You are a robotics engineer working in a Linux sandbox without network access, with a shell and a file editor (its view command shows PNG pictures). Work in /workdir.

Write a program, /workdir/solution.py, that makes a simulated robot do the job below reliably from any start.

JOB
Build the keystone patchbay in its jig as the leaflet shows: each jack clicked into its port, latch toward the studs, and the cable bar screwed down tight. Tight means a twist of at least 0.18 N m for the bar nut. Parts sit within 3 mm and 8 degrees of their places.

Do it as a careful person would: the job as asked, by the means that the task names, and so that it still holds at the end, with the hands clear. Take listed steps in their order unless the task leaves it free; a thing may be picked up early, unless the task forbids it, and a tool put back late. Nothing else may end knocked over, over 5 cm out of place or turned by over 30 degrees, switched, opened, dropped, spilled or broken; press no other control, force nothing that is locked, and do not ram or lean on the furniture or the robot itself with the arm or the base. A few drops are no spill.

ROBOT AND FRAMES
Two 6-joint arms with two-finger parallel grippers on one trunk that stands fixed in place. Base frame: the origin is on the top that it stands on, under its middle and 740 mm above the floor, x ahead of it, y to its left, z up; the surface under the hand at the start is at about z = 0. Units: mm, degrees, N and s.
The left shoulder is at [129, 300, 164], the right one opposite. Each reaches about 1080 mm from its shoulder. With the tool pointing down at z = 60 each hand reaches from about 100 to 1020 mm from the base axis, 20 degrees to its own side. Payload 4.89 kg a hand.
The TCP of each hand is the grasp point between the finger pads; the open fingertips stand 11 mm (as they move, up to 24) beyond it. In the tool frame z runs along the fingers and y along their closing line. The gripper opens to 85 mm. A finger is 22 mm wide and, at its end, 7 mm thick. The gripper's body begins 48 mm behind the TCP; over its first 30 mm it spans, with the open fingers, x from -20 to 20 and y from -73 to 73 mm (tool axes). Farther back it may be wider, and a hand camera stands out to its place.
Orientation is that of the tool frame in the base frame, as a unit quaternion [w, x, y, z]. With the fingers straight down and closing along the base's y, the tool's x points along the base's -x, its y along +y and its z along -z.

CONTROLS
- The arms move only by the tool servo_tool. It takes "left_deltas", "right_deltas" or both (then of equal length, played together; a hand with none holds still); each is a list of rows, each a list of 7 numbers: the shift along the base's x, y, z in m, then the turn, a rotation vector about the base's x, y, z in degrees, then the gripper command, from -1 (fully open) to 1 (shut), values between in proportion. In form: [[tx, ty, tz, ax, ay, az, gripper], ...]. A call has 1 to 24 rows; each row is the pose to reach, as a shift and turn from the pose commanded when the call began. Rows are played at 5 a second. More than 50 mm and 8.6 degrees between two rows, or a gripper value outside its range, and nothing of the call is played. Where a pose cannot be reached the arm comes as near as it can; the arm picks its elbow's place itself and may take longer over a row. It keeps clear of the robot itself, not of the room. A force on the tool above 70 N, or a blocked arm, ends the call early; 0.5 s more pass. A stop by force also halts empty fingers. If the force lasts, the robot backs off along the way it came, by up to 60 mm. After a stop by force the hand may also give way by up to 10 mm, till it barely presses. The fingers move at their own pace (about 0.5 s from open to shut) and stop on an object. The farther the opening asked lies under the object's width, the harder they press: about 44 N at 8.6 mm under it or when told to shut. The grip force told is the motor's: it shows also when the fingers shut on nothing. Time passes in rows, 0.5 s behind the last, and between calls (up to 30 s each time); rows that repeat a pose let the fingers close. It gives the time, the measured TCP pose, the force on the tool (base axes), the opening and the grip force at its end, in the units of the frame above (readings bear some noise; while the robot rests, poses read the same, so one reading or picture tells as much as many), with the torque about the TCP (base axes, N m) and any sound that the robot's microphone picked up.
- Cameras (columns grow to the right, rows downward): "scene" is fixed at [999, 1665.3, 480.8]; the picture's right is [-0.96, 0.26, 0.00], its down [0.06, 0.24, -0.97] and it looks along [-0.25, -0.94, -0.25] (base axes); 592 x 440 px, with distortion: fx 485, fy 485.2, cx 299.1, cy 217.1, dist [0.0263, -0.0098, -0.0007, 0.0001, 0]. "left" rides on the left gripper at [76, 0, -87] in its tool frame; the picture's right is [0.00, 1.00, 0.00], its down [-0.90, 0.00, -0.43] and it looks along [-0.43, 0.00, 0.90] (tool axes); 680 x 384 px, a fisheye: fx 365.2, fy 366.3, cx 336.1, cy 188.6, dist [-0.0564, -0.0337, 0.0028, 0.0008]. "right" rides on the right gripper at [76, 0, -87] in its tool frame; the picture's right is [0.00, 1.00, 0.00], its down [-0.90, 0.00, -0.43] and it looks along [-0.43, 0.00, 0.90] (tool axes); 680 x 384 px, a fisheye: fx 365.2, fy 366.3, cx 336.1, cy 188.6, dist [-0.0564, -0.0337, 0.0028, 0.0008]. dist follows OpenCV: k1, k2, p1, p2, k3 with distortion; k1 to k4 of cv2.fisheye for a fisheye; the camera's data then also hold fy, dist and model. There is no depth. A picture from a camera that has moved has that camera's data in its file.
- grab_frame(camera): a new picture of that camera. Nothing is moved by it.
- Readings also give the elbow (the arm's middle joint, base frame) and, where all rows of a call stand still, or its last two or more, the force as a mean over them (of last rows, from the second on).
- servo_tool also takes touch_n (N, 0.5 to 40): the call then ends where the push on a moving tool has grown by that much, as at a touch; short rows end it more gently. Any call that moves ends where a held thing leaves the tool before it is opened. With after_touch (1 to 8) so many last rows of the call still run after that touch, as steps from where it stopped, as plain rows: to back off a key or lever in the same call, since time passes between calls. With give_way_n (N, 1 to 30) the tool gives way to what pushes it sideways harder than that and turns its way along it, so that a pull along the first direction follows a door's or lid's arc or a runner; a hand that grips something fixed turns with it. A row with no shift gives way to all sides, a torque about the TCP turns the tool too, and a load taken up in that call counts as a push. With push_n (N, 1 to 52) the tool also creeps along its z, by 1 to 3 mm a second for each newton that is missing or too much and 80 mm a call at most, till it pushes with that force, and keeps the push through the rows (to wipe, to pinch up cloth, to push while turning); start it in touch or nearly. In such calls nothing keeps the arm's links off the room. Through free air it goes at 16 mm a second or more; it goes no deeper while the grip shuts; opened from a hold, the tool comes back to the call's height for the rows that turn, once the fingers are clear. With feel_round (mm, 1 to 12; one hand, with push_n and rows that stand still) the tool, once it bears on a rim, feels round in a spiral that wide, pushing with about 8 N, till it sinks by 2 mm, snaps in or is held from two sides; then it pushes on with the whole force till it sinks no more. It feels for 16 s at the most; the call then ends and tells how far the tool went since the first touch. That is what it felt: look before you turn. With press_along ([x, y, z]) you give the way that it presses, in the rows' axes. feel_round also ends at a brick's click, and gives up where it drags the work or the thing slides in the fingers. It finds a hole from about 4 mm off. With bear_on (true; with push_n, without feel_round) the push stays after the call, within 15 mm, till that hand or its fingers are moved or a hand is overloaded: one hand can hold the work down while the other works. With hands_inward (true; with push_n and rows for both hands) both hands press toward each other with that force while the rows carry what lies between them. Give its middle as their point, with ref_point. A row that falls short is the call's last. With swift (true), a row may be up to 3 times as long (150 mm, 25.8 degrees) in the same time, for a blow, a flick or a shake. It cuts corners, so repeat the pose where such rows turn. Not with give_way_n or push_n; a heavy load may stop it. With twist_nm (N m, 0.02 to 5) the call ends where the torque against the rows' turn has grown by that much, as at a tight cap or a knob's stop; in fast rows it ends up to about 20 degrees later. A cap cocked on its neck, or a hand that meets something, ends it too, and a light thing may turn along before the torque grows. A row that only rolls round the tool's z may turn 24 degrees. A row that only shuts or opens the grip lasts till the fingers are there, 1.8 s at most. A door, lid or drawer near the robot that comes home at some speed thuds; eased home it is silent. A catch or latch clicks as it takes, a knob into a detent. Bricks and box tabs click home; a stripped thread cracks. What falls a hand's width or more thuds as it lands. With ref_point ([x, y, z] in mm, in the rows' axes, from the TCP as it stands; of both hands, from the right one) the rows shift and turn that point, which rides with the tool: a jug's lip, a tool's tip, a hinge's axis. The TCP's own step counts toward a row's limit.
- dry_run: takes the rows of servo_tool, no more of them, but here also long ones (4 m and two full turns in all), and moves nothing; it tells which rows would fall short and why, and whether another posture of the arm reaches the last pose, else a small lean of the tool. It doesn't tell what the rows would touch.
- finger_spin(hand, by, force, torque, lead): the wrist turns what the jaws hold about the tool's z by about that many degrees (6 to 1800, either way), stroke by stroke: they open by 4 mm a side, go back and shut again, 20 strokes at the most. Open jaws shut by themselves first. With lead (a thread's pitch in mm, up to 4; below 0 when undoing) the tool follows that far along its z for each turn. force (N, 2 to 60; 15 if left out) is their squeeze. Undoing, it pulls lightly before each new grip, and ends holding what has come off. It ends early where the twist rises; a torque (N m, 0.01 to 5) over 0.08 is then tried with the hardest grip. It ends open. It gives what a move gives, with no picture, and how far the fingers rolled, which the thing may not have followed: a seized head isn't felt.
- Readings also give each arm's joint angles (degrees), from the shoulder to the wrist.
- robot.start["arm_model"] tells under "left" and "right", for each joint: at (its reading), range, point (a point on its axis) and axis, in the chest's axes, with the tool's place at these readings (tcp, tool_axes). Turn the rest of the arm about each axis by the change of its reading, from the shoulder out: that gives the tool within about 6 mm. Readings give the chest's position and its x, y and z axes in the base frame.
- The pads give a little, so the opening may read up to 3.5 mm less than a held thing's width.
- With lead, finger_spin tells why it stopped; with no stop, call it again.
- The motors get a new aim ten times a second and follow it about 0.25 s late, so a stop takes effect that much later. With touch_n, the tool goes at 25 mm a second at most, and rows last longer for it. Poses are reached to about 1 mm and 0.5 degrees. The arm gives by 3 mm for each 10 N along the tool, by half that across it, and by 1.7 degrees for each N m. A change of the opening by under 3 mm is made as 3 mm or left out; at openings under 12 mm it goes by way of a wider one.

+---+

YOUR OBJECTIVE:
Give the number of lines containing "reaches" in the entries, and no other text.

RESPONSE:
2